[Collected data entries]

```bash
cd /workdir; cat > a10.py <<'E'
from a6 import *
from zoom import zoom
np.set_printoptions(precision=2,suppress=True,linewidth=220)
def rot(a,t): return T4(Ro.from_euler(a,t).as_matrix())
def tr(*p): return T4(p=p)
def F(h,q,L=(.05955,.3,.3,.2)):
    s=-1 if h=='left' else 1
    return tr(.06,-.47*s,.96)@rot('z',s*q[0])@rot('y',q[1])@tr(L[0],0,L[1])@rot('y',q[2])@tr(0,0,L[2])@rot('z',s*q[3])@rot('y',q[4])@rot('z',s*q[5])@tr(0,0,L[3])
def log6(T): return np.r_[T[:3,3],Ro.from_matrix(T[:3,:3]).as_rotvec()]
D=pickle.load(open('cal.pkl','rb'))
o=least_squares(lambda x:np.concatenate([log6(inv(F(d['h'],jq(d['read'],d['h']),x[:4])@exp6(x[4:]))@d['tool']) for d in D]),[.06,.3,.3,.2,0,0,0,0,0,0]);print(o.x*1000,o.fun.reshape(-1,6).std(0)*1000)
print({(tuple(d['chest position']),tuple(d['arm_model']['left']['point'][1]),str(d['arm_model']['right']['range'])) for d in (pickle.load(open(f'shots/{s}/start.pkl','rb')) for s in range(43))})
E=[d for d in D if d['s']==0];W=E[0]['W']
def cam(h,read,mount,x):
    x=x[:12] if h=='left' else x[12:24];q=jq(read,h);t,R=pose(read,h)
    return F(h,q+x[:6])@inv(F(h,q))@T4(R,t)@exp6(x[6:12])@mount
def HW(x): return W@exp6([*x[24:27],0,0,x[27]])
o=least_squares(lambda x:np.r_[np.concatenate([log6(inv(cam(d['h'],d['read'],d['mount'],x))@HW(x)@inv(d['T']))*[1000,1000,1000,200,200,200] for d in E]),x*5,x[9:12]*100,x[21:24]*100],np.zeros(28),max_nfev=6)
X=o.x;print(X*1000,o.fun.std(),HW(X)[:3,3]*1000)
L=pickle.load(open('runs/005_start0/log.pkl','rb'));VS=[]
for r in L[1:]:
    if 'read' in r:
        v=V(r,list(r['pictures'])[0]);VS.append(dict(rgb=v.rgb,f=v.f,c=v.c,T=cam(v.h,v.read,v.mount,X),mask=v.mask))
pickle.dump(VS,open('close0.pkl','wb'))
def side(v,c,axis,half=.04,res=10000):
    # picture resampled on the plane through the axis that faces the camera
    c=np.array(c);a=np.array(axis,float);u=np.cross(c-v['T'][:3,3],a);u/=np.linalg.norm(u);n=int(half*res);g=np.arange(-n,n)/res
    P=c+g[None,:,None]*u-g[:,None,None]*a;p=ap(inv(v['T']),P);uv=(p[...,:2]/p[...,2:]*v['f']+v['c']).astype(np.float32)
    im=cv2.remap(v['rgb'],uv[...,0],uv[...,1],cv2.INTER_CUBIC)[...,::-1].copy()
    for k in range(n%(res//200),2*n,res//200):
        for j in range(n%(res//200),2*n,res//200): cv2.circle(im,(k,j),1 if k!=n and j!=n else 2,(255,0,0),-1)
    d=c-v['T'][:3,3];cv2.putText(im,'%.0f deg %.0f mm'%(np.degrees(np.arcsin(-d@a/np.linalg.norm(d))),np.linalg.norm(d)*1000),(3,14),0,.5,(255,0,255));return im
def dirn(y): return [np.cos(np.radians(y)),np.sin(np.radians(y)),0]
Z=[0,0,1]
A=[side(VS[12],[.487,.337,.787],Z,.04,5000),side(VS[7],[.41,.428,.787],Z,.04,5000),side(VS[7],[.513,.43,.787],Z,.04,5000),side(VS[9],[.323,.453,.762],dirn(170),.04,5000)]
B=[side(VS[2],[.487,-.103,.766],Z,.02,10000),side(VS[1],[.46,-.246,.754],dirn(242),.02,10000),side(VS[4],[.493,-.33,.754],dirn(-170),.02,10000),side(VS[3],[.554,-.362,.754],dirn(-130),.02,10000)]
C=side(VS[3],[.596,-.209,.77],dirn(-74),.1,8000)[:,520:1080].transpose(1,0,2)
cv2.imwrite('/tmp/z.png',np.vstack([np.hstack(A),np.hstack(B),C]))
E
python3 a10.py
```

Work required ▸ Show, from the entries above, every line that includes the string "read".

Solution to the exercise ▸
o=least_squares(lambda x:np.concatenate([log6(inv(F(d['h'],jq(d['read'],d['h']),x[:4])@exp6(x[4:]))@d['tool']) for d in D]),[.06,.3,.3,.2,0,0,0,0,0,0]);print(o.x*1000,o.fun.reshape(-1,6).std(0)*1000)
def cam(h,read,mount,x):
    x=x[:12] if h=='left' else x[12:24];q=jq(read,h);t,R=pose(read,h)
o=least_squares(lambda x:np.r_[np.concatenate([log6(inv(cam(d['h'],d['read'],d['mount'],x))@HW(x)@inv(d['T']))*[1000,1000,1000,200,200,200] for d in E]),x*5,x[9:12]*100,x[21:24]*100],np.zeros(28),max_nfev=6)
    if 'read' in r:
        v=V(r,list(r['pictures'])[0]);VS.append(dict(rgb=v.rgb,f=v.f,c=v.c,T=cam(v.h,v.read,v.mount,X),mask=v.mask))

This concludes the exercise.